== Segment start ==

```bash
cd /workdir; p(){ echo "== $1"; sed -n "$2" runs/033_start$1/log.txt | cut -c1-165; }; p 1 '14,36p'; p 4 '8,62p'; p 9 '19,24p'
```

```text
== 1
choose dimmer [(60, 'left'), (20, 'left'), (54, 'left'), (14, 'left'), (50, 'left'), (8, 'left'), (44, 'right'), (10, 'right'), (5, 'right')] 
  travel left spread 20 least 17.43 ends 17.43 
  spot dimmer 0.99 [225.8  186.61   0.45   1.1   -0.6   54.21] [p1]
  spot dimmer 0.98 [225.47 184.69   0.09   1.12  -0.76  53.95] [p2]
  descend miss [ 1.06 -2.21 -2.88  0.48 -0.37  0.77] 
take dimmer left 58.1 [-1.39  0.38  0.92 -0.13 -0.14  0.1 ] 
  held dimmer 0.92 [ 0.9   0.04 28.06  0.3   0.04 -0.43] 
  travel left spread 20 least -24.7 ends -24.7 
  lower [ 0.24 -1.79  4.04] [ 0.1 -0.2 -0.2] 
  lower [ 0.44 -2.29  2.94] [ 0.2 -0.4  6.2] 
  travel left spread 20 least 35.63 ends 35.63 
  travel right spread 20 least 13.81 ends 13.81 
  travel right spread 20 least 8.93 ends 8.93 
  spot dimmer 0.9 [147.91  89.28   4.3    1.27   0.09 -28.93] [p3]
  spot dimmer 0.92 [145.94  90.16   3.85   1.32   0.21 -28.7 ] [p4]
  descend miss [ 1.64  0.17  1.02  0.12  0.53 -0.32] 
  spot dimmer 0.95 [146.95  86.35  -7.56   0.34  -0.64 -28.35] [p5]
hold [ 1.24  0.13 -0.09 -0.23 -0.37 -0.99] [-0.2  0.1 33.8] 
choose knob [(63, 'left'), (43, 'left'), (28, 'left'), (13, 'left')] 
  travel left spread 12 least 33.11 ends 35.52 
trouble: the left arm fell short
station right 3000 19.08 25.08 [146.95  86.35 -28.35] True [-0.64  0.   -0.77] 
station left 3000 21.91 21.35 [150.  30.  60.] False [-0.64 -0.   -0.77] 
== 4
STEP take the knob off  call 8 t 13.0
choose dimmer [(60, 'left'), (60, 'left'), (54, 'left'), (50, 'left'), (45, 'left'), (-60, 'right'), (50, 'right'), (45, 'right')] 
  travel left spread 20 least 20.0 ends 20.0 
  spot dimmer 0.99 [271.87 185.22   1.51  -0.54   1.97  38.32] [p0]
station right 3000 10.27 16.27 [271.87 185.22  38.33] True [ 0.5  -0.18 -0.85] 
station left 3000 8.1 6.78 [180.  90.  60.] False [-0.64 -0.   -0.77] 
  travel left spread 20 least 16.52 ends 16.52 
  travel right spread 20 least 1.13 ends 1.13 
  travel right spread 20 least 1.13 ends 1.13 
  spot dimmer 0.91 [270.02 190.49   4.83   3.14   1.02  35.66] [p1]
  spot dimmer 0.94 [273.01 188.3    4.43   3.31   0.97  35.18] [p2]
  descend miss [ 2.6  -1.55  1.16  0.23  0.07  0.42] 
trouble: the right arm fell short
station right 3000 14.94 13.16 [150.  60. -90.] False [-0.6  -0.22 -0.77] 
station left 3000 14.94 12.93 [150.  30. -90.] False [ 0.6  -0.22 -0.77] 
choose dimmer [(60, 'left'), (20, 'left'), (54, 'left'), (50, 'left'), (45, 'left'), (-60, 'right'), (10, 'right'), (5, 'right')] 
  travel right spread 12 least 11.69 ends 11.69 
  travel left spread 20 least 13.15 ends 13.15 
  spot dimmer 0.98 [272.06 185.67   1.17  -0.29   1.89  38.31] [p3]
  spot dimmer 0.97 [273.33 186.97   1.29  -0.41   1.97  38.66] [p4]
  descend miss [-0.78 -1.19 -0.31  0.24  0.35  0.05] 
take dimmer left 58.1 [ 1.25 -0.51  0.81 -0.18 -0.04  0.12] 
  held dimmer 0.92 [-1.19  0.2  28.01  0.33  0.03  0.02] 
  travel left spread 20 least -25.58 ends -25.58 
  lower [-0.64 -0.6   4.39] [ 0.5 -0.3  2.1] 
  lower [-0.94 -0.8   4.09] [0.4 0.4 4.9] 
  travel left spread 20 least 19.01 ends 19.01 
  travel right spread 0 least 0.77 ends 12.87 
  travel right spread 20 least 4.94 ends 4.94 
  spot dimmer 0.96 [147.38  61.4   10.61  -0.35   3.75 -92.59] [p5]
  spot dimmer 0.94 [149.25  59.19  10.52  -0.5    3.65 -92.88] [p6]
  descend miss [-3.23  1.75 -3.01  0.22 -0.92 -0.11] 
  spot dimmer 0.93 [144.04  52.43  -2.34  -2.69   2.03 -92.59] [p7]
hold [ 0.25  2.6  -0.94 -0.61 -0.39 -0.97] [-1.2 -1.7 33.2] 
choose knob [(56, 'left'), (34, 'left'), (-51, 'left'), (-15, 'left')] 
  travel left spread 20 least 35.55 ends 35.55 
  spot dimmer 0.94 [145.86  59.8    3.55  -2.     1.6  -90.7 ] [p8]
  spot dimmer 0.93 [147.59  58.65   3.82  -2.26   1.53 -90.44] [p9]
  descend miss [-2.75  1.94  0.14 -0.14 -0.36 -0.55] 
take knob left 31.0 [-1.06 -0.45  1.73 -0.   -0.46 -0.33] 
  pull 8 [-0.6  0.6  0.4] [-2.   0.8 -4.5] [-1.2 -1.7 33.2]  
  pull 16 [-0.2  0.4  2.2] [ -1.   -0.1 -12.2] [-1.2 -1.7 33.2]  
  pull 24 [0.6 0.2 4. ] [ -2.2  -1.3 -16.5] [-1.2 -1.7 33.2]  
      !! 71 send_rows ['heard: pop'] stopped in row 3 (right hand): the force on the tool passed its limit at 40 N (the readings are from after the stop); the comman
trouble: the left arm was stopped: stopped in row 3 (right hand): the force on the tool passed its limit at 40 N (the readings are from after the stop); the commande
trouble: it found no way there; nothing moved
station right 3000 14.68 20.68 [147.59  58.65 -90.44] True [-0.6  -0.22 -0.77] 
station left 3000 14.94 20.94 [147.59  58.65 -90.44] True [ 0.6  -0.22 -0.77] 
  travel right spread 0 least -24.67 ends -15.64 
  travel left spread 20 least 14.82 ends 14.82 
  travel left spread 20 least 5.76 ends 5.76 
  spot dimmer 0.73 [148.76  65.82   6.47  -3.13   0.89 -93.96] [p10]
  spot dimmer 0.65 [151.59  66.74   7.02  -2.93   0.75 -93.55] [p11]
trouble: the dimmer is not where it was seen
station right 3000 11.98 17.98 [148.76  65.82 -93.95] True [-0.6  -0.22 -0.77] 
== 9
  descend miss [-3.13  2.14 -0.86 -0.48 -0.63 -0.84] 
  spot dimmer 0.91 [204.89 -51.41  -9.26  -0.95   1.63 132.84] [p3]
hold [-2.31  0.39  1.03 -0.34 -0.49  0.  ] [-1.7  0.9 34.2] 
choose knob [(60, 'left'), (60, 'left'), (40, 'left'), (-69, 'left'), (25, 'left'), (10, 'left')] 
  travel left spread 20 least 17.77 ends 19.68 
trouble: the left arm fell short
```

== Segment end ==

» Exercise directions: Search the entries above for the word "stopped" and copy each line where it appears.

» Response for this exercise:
      !! 71 send_rows ['heard: pop'] stopped in row 3 (right hand): the force on the tool passed its limit at 40 N (the readings are from after the stop); the comman
trouble: the left arm was stopped: stopped in row 3 (right hand): the force on the tool passed its limit at 40 N (the readings are from after the stop); the commande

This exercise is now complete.